Wednesday, December 14, 2011

Favorite Bookstores #5: Fantastic Worlds

(This post originally appeared in slightly different form on January 12, 2005.)


While running some errands in Fort Worth today, I happened to pass the original location of Fantastic Worlds Bookstore, where I spent a considerable amount of time during the early Eighties. Fantastic Worlds was primarily a comic-book store, but it also had an excellent selection of science fiction and fantasy paperbacks and magazines. It was just a little hole-in-the-wall space in a breezeway that ran through the middle of a strip shopping center, but it was crammed full of good stuff. We happened to notice the sign for it while driving by one day in 1981 and stopped in just to see what was there. I'd been a comics reader since the early Sixties, but I'd never seen a real comic book store before. Most of my comics had been bought in drugstores and grocery stores, off those old spinner racks that had a sign on top saying "Hey, Kids! Comics!" That was sort of a hit-or-miss way to amass a collection, but it was the only way to buy comics in those days. Now here was a whole store devoted to them. 

We became friends with the owner, Bob Wayne, and the manager, Michael Davis, and I went there at least once a week to pick up the new comics and spend an hour or two visiting. '81 was a year of big changes for me. I had quit my regular job and was trying to make it as a full-time writer. I had been corresponding for a couple of years with Bill Crider and Joe Lansdale, but they were the only other writers I knew. But in '81 I met Kerry Newcomb at a bookstore on the other side of Fort Worth, and through my visits to Fantastic Worlds I was soon meeting other SF and comics fans as well as SF authors and comic book professionals who did signings there. I started going to SF conventions, which allowed me to hang around with legendary authors like Jack Williamson and Philip Jose Farmer. And nearly all the pro authors I met immediately accepted me as a member of their fraternity on the basis of my short stories in MIKE SHAYNE MYSTERY MAGAZINE and my lone novel, TEXAS WIND. It was a heady time, that's for sure, and Fantastic Worlds was a big part of it. I even wrote the store, and Bob and Michael, into one of the Mike Shayne stories I did for MSMM. 

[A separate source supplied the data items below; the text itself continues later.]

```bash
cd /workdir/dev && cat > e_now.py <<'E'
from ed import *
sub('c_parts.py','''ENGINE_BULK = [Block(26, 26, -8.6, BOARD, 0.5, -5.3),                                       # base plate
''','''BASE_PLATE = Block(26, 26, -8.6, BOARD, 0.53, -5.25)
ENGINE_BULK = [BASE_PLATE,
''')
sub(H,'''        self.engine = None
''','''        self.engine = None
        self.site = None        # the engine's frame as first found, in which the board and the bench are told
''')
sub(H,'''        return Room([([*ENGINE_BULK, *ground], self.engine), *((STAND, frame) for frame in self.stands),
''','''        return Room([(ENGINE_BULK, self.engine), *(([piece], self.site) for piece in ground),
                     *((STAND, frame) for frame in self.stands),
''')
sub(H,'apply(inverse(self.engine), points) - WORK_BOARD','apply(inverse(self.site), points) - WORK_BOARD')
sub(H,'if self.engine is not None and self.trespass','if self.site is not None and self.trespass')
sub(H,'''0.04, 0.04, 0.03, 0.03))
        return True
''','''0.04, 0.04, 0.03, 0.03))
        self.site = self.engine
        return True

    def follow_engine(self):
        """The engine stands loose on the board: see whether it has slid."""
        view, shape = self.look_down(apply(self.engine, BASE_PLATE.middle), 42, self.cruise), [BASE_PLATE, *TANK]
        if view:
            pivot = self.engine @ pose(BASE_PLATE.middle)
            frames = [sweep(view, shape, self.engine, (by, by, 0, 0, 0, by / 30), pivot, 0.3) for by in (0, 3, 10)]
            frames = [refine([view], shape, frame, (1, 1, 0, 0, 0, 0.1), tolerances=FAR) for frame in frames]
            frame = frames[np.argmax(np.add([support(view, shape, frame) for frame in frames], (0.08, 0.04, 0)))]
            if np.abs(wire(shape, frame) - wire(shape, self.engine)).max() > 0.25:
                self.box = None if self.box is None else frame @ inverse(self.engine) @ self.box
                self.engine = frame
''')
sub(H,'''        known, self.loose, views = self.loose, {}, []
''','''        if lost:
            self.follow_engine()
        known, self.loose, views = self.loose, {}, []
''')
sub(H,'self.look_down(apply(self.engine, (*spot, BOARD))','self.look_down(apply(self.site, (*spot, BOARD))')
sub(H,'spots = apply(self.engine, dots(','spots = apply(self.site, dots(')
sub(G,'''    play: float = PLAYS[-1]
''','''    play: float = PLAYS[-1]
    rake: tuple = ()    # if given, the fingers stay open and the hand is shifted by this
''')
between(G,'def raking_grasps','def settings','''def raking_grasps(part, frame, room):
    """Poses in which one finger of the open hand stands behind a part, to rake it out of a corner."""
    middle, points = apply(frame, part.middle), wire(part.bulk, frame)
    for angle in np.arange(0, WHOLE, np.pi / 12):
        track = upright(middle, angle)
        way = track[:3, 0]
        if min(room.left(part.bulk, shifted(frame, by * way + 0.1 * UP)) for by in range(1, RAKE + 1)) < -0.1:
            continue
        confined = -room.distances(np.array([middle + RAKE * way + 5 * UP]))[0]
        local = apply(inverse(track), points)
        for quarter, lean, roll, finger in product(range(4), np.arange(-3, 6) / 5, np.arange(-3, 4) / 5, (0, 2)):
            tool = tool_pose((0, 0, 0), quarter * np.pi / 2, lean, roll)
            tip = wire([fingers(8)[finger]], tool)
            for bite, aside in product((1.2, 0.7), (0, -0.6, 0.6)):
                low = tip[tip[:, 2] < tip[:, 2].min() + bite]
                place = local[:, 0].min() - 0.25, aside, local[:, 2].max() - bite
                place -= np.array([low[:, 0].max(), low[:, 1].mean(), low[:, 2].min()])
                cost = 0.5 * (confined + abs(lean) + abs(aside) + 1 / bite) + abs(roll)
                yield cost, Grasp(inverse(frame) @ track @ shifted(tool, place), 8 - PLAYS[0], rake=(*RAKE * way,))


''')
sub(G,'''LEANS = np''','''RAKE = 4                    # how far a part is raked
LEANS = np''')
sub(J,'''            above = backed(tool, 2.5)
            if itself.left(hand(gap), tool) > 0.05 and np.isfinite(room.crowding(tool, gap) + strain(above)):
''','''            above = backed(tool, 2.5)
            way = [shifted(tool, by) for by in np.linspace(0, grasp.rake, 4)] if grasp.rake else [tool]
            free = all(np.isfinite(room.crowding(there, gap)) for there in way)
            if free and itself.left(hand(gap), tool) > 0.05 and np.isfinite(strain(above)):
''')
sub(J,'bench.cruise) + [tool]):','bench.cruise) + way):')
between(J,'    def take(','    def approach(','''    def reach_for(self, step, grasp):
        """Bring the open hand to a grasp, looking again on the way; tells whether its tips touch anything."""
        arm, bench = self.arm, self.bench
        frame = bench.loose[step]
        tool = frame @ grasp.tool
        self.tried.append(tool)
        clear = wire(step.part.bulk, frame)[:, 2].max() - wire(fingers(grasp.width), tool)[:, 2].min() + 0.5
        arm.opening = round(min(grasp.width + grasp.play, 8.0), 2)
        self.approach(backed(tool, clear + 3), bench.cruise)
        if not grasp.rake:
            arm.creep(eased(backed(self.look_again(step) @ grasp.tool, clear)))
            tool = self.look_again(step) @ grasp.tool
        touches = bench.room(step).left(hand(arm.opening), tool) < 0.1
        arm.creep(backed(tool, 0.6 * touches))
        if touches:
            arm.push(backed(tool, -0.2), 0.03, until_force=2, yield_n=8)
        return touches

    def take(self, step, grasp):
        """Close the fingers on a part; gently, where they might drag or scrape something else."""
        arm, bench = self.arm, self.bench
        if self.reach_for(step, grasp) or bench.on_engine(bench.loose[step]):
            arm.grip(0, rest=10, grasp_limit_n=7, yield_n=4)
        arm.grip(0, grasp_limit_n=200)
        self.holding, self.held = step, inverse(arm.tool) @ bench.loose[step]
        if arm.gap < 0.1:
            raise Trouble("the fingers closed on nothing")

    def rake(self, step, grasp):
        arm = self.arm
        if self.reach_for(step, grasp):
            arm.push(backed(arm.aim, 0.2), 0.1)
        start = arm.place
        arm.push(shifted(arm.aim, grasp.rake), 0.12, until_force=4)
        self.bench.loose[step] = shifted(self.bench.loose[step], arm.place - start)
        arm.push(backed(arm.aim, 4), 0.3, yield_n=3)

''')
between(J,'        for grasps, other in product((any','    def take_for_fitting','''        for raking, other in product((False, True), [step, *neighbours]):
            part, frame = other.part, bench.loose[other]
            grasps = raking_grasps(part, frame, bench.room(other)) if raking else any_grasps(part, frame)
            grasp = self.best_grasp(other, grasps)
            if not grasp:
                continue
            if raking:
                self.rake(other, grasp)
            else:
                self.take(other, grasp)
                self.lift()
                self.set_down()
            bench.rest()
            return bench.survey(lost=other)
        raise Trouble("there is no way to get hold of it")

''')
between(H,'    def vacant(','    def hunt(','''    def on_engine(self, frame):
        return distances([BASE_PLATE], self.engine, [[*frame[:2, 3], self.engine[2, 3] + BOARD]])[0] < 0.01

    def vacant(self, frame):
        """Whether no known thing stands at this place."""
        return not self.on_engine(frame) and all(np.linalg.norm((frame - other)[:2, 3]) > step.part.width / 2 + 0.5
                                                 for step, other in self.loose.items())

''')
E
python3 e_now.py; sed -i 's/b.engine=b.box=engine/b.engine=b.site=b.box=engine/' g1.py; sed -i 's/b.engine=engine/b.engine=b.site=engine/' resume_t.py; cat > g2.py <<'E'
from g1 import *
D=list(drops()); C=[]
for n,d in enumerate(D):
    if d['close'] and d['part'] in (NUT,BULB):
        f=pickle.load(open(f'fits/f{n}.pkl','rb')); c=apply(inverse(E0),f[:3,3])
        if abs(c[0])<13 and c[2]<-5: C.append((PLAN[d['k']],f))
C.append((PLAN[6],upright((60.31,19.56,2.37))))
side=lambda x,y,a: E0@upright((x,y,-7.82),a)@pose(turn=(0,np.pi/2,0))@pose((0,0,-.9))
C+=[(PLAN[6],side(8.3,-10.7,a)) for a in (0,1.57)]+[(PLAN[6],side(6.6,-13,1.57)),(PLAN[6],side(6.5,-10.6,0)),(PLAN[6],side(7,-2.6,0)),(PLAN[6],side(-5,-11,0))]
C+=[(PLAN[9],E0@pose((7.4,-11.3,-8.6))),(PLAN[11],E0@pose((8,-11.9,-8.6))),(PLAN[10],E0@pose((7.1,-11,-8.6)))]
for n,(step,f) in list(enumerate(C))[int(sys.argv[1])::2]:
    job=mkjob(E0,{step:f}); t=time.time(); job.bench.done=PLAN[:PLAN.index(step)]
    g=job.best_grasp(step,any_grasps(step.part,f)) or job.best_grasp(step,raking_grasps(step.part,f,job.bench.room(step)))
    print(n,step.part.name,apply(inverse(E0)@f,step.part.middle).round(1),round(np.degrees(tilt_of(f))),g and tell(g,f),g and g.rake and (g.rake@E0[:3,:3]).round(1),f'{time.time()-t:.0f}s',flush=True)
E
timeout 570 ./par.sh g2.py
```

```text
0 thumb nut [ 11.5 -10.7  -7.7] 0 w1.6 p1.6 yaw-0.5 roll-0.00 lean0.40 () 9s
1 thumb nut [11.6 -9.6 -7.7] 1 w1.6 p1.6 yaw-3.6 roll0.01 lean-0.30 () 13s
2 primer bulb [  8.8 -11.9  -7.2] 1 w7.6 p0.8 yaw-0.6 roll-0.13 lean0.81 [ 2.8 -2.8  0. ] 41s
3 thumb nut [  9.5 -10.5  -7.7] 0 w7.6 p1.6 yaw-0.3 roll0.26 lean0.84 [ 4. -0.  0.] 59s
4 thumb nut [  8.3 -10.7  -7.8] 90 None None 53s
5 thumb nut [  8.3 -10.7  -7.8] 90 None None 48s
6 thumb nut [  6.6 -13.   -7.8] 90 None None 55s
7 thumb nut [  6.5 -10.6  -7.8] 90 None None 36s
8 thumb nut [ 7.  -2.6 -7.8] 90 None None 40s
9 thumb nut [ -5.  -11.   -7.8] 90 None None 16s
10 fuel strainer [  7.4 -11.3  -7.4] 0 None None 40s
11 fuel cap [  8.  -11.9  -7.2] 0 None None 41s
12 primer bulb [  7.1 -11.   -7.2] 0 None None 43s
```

Of course, I didn't make it as a full-time writer just yet; that was still several years off and I wound up working at other jobs in the meantime. Fantastic Worlds moved and then grew into a chain of successful comic book stores. Bob Wayne wound up selling the stores and going to work as an executive for DC Comics in New York, and he's still there. The Fantastic Worlds stores are all gone now. I bought my comics at other stores over the years and finally stopped buying them several years ago when I realized I didn't have the time or space for them anymore. (I still buy and read trade paperback reprints of the old stuff, though.) I'm prone to attacks of nostalgia, and when I drove by that old shopping center where Fantastic Worlds started out, it really took me back and I knew I had to do a little reminiscing.



(Update: Of course, as regular visitors to this blog know, I started reading comics on a regular basis again a couple of years ago. Bob Wayne is still at DC and still a friend; I run into him at conventions every few years. Michael Davis is still in the area and he and his wife Kelly are good friends of ours. The shopping center where Fantastic Worlds was located originally is still there, or at least it was the last time I drove along that part of Camp Bowie Boulevard. I have no idea what's in the space where the store was.)

3 comments:

Jack Badelaire said...

Diskovery (that's its actual name, they sell records as well as books) in Brighton, MA is closing up at the end of the year. It's probably one of the last of the traditional "big piles of books everywhere" used bookstores in the Boston area.

They moved to a more remote location a few years ago, don't get as much business, and I am fairly certain they don't have any online presence, which is the death knell of any used book store in my opinion - if you're not selling your wares through Amazon, you're done for.

Prashant C. Trikannad said...

That's an imaginative name for a comic-book store. A pity the book store chain closed down. A lot of traditional stores, and not just book stores, are closing down in Bombay to be replaced by holes-in-the-wall selling computer and mobile phone accessories or shoes and apparel. Quitting your job and taking to full-time writing must have been a huge decision and challenge at the time. I'm glad it has all worked out well for you in the end.

Mr. Reasoner, thanks very much for adding my blog to your blog list.

Anonymous said...

I'm really loving this series of posts, please James, keep it up!